A Differentiable Perceptual Audio Metric Learned from Just Noticeable Differences
Pranay Manocha, Adam Finkelstein, Richard Zhang, Nicholas J. Bryan,, Gautham J. Mysore, Zeyu Jin

TL;DR
This paper introduces a deep neural network-based perceptual audio metric trained on crowdsourced human judgments to accurately reflect human perception of audio differences, especially near the just-noticeable difference threshold.
Contribution
It presents a novel differentiable perceptual audio metric learned from a large dataset of human judgments, improving correlation with human perception over existing metrics.
Findings
The learned metric outperforms baseline methods in correlating with human judgments.
Replacing traditional loss functions with this metric improves audio denoising results.

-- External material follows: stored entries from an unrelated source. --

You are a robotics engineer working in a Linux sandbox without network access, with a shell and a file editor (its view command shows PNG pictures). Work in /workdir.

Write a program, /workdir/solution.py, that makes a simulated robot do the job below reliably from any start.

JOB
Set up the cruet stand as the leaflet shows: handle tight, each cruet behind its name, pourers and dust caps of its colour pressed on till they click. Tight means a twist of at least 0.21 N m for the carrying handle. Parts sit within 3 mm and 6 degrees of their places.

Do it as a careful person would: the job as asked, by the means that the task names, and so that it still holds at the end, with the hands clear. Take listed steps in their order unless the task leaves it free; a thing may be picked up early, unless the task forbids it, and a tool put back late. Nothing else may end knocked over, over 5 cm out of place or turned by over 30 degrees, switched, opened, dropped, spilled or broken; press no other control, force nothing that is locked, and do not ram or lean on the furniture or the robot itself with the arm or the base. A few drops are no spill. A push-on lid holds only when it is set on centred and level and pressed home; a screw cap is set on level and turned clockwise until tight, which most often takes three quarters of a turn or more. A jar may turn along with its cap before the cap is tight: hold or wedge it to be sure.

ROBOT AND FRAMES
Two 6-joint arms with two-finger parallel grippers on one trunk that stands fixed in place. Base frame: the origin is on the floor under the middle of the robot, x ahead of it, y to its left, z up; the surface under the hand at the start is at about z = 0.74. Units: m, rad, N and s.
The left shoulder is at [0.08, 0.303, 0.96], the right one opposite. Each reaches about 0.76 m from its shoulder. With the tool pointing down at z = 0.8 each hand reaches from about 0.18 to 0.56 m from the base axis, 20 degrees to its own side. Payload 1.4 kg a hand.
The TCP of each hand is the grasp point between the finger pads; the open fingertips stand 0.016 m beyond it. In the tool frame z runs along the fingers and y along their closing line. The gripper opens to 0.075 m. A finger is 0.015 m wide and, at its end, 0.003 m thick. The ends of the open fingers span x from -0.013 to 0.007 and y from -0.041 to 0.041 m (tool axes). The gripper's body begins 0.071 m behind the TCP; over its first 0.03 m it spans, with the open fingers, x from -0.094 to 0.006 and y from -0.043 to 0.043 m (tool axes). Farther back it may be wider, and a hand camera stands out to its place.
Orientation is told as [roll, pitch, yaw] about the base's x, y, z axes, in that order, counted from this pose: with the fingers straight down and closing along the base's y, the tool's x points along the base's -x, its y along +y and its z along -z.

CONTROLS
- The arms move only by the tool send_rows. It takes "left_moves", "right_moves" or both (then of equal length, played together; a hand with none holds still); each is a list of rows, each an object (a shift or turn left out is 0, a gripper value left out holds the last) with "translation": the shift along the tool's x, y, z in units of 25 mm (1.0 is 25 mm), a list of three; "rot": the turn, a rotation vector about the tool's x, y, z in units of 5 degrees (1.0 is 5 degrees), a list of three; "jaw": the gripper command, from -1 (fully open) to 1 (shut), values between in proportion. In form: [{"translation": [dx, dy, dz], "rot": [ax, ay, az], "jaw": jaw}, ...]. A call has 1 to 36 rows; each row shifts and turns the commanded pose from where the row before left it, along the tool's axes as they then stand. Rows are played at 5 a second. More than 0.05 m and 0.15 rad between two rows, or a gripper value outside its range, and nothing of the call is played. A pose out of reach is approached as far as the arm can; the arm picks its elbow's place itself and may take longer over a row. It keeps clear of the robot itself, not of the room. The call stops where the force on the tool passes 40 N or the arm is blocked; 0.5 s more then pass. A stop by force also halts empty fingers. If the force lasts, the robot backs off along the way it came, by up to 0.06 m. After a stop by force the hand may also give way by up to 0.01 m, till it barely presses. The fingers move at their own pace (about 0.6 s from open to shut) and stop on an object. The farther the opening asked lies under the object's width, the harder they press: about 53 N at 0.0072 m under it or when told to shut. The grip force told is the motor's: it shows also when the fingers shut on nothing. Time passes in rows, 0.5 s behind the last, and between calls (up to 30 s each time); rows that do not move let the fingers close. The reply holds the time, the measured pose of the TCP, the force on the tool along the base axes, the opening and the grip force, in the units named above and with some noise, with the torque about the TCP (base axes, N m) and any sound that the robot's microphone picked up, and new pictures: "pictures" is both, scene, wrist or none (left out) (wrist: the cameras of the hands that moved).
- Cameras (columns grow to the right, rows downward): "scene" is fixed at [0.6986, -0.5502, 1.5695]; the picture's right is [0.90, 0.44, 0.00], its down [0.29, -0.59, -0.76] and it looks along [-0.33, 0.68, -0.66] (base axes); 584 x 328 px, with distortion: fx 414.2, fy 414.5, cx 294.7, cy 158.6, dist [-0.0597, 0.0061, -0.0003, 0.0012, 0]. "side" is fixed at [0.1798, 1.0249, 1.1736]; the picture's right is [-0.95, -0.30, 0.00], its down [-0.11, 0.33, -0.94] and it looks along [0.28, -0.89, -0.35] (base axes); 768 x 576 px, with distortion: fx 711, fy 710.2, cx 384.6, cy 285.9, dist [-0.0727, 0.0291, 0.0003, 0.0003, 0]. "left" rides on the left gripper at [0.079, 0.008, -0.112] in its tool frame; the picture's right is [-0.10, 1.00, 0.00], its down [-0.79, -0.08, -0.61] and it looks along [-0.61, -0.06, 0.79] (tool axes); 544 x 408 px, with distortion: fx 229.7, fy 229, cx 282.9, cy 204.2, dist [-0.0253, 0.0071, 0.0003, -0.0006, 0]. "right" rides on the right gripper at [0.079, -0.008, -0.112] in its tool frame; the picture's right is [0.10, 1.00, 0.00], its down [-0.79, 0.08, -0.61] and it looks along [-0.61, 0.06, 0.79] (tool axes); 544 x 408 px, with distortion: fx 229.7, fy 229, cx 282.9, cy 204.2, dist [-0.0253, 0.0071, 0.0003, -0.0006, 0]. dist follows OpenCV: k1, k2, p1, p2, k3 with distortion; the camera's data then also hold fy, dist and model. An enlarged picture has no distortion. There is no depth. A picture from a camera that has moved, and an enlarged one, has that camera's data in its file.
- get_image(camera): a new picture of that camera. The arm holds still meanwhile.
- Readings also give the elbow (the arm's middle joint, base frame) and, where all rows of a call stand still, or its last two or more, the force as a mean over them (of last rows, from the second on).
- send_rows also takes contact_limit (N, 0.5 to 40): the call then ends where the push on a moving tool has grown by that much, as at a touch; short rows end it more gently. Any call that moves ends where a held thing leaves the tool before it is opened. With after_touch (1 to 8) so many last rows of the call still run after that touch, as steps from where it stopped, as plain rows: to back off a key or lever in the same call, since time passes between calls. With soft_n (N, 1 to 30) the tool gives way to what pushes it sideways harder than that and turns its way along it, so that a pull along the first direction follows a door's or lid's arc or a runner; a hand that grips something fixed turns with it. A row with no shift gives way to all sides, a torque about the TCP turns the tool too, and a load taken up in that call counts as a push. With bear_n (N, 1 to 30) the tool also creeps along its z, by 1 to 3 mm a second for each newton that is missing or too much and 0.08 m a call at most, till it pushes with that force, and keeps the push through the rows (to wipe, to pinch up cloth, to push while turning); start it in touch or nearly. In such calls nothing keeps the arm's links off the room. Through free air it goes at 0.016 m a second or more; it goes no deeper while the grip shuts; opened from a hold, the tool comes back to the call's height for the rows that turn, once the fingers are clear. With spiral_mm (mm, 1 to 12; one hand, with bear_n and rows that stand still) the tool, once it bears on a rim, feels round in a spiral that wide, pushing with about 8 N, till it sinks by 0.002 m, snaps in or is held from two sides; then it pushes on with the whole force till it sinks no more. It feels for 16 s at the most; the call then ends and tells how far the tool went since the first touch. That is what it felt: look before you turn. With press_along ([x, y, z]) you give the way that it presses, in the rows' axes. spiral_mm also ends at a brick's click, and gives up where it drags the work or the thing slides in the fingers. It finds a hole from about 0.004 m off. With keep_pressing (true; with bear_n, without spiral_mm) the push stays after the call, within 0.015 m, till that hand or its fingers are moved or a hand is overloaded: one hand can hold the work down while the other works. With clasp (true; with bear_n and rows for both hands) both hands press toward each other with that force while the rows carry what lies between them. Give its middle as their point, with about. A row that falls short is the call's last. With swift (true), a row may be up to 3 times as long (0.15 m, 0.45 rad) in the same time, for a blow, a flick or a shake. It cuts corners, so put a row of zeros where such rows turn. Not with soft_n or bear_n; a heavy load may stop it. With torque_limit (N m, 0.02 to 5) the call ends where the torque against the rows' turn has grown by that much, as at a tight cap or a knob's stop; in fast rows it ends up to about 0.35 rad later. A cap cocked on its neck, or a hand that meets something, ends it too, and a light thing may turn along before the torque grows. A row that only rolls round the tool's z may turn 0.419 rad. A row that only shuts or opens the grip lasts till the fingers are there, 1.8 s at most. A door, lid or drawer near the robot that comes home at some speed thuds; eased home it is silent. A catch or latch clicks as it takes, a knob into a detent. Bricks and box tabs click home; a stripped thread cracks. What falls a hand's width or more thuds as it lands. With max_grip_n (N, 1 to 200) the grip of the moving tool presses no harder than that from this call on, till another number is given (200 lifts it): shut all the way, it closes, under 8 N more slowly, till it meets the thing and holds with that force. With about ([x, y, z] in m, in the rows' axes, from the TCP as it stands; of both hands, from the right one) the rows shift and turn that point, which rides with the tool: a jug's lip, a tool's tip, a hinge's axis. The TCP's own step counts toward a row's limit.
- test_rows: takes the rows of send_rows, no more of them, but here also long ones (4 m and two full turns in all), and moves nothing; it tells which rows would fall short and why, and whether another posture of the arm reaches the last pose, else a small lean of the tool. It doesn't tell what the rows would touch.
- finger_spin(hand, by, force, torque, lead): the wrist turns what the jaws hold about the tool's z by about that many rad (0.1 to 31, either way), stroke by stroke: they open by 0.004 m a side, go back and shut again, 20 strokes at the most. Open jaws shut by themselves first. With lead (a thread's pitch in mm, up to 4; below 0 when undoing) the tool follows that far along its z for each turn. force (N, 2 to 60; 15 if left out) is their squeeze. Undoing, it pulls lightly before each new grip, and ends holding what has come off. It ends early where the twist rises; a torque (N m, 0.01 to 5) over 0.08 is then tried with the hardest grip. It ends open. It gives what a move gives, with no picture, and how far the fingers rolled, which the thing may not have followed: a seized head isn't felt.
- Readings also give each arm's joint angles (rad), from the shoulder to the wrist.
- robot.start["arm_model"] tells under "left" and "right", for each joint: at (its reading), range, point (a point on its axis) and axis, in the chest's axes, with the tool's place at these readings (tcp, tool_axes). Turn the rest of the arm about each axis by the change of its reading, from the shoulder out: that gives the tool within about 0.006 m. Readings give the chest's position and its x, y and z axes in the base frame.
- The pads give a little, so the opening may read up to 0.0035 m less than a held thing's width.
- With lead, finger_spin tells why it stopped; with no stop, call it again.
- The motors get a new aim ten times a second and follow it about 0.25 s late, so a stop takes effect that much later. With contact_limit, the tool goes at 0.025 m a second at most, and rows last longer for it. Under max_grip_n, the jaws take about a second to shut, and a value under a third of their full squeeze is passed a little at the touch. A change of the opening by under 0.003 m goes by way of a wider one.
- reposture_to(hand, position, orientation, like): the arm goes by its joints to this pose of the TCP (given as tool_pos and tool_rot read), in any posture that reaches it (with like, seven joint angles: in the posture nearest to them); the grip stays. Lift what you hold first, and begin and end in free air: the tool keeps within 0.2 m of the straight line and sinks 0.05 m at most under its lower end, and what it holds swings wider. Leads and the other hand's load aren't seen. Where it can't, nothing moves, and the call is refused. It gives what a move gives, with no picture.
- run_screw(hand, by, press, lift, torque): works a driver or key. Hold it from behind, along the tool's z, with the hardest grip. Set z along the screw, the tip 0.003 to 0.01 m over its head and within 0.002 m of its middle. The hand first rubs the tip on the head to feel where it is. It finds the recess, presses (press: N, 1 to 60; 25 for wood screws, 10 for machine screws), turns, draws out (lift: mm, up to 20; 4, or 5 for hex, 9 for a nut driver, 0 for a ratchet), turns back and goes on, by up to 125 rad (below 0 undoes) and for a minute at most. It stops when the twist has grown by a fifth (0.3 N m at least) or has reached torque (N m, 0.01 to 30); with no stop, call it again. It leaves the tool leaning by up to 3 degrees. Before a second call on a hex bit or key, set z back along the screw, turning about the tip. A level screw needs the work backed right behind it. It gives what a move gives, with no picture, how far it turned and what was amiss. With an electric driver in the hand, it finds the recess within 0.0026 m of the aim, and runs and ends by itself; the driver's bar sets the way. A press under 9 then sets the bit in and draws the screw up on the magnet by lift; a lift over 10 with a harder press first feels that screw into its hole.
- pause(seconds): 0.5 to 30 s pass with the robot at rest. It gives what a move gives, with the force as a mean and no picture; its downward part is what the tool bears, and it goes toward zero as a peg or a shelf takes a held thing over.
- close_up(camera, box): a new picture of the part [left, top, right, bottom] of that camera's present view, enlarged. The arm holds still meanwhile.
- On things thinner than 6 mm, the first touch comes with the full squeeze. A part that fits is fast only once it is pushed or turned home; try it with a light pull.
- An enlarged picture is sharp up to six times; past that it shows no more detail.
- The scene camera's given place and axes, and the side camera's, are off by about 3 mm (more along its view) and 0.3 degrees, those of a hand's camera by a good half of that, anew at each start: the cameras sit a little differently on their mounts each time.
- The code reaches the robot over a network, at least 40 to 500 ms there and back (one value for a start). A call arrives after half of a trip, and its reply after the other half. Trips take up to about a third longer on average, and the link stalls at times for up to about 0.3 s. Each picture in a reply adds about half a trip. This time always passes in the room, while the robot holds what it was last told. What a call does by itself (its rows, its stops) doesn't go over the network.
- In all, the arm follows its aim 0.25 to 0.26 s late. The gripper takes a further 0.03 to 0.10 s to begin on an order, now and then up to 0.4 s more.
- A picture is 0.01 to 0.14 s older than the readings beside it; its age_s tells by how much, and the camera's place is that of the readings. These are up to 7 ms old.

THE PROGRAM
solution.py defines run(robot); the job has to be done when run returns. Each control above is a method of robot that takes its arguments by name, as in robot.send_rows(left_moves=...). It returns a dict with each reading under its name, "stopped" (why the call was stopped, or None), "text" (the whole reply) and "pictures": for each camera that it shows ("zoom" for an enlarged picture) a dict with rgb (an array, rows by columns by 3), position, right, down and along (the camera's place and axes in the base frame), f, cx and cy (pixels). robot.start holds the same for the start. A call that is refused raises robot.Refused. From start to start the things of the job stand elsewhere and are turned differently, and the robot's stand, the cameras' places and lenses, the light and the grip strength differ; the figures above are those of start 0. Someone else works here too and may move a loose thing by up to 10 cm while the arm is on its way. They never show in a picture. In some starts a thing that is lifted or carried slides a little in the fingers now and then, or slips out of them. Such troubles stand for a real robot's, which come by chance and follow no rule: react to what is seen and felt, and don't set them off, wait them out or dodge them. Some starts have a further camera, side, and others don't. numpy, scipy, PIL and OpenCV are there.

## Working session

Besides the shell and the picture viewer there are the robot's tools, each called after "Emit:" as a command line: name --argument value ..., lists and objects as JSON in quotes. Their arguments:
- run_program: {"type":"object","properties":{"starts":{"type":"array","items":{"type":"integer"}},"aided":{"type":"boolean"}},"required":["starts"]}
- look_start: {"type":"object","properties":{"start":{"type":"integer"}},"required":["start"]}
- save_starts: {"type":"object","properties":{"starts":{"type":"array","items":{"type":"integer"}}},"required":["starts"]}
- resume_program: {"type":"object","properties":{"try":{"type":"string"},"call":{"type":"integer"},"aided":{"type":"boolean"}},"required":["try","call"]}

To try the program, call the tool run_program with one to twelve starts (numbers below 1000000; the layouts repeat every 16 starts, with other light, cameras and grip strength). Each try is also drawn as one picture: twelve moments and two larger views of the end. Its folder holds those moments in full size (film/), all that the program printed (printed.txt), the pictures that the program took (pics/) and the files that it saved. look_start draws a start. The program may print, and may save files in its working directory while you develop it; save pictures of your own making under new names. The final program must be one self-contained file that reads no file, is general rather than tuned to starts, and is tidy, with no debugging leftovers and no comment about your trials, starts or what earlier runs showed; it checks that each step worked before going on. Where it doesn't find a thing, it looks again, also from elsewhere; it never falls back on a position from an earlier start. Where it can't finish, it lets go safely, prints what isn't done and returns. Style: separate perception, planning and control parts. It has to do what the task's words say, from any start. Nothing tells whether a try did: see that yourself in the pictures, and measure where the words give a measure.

The metric is effective as a differentiable loss function for audio processing tasks.
Abstract
Many audio processing tasks require perceptual assessment. The ``gold standard`` of obtaining human judgments is time-consuming, expensive, and cannot be used as an optimization criterion. On the other hand, automated metrics are efficient to compute but often correlate poorly with human judgment, particularly for audio differences at the threshold of human detection. In this work, we construct a metric by fitting a deep neural network to a new large dataset of crowdsourced human judgments. Subjects are prompted to answer a straightforward, objective question: are two recordings identical or not? These pairs are algorithmically generated under a variety of perturbations, including noise, reverb, and compression artifacts; the perturbation space is probed with the goal of efficiently identifying the just-noticeable difference (JND) level of the subject. We show that the resulting learned…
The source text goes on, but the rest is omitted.